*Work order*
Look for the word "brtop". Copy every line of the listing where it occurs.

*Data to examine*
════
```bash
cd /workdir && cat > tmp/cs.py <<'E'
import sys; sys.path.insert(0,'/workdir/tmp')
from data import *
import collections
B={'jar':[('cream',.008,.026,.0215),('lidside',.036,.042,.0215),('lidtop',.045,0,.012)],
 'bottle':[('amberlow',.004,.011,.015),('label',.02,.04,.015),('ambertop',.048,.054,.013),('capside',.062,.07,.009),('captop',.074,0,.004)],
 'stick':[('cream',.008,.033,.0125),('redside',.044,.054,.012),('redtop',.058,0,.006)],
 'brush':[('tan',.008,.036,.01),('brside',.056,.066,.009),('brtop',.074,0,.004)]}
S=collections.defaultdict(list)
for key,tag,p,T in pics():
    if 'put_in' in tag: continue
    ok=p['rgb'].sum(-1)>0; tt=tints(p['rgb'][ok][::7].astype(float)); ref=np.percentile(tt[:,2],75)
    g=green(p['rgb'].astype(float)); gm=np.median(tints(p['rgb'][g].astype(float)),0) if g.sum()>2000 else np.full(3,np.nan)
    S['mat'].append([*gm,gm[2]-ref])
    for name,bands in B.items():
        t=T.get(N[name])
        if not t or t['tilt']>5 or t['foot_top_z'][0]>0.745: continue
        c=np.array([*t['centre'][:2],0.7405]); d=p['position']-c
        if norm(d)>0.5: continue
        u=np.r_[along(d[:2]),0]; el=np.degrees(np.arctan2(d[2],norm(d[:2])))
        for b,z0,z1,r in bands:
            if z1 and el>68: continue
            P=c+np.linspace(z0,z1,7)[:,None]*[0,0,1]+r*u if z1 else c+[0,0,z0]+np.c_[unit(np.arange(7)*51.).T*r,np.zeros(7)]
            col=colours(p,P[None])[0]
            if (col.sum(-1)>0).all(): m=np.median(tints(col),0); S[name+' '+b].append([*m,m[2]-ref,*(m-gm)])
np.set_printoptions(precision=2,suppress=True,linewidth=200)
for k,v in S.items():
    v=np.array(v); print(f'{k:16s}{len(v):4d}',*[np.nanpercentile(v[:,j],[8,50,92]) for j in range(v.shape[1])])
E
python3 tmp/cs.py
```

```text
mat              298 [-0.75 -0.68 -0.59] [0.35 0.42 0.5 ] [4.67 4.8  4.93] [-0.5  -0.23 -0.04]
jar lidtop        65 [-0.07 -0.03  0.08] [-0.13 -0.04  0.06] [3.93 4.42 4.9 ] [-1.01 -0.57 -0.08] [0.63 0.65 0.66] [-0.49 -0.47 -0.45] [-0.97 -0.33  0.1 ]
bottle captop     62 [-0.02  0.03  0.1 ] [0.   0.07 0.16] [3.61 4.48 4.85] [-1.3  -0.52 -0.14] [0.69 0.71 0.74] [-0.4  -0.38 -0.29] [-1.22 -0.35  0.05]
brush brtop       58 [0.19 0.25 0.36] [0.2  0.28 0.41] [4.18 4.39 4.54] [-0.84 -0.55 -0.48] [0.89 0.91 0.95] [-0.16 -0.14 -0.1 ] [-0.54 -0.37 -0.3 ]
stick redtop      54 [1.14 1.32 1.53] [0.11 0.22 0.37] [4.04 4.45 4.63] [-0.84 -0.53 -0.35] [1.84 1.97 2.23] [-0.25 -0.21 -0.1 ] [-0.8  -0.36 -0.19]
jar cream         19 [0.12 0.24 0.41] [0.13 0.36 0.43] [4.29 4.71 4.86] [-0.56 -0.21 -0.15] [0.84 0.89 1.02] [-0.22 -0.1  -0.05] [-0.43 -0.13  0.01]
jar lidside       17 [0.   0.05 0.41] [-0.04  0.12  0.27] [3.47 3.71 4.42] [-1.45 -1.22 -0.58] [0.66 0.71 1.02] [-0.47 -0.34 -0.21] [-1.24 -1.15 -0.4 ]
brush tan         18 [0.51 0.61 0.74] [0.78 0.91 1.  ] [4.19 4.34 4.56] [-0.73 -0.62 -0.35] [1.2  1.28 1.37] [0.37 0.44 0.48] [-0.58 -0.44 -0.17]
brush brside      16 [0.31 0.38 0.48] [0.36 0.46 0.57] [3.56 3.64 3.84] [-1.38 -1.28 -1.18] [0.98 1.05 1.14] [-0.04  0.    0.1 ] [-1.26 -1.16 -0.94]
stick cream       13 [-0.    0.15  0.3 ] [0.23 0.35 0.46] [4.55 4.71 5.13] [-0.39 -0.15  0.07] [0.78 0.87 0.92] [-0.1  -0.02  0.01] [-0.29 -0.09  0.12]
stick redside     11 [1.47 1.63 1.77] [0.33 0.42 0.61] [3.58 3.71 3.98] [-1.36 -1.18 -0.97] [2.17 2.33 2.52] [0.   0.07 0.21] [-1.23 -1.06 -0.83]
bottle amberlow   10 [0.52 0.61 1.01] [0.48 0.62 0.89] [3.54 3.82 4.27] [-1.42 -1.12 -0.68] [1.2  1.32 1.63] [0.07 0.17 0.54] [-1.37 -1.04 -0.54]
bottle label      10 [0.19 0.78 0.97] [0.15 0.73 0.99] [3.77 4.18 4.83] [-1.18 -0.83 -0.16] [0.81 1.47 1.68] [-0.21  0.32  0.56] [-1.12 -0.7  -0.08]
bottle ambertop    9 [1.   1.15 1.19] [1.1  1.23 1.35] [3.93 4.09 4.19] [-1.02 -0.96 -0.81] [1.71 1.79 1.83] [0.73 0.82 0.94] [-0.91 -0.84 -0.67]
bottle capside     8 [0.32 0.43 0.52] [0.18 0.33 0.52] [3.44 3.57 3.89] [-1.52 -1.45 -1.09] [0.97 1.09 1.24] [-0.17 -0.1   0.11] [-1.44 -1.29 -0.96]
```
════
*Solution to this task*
 'brush':[('tan',.008,.036,.01),('brside',.056,.066,.009),('brtop',.074,0,.004)]}
brush brtop       58 [0.19 0.25 0.36] [0.2  0.28 0.41] [4.18 4.39 4.54] [-0.84 -0.55 -0.48] [0.89 0.91 0.95] [-0.16 -0.14 -0.1 ] [-0.54 -0.37 -0.3 ]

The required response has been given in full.